Due to these beliefs, I often found myself upset when I saw Yoga misrepresented in the press, on social media or in yoga classes. And I would observe myself in a state of ambiguity. Part of my ego “the academic” reacted to the perceived misrepresentation in annoyance, wanting to quickly correct the error. A second part “the inner Yogi” called for reflection on my annoyance & pranayama (breath work) to stabilise my emotional state. And “the pragmatist” part of my ego searched for the most practical, effective resolution to all situations. In my youth “the academic” often got her way.
As my Yoga practice developed, I learned that “the academic” needed to be tempered with kshama (forgiveness), “the pragmatist” needed daya (compassion & kindness) and “the inner Yogi” needed space/time. But I also began to see that if any of these parts of my ego were active, then I was not practicing ahimsa.
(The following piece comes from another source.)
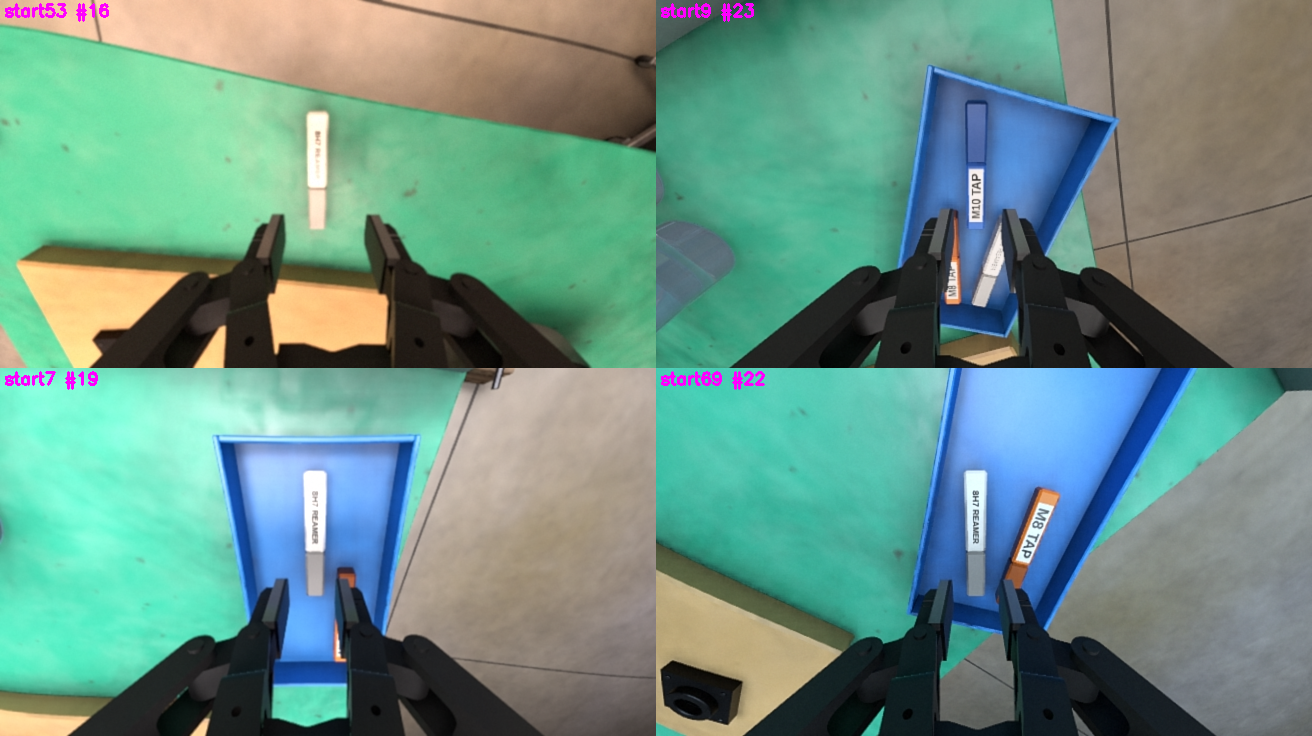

So I found myself having to remind “the academic” if she popped up, to embody the wisdom, but let go of the need to be wise. And I find her popping up less frequently. I remind “the pragmatist” to go with the flow. And challenges seem to spontaneously resolve. And “the inner Yogi” has learned to honour the process.
So, do I practice Ahimsa?
Yes, often. It is becoming a more spontaneous process. But more importantly, I am aware when I am not practicing ahimsa.
With this awareness, I find myself reflecting on and resolving more within my own psyche. And this is the beauty of Yoga, self awareness gained through every limb. Excuse the pun.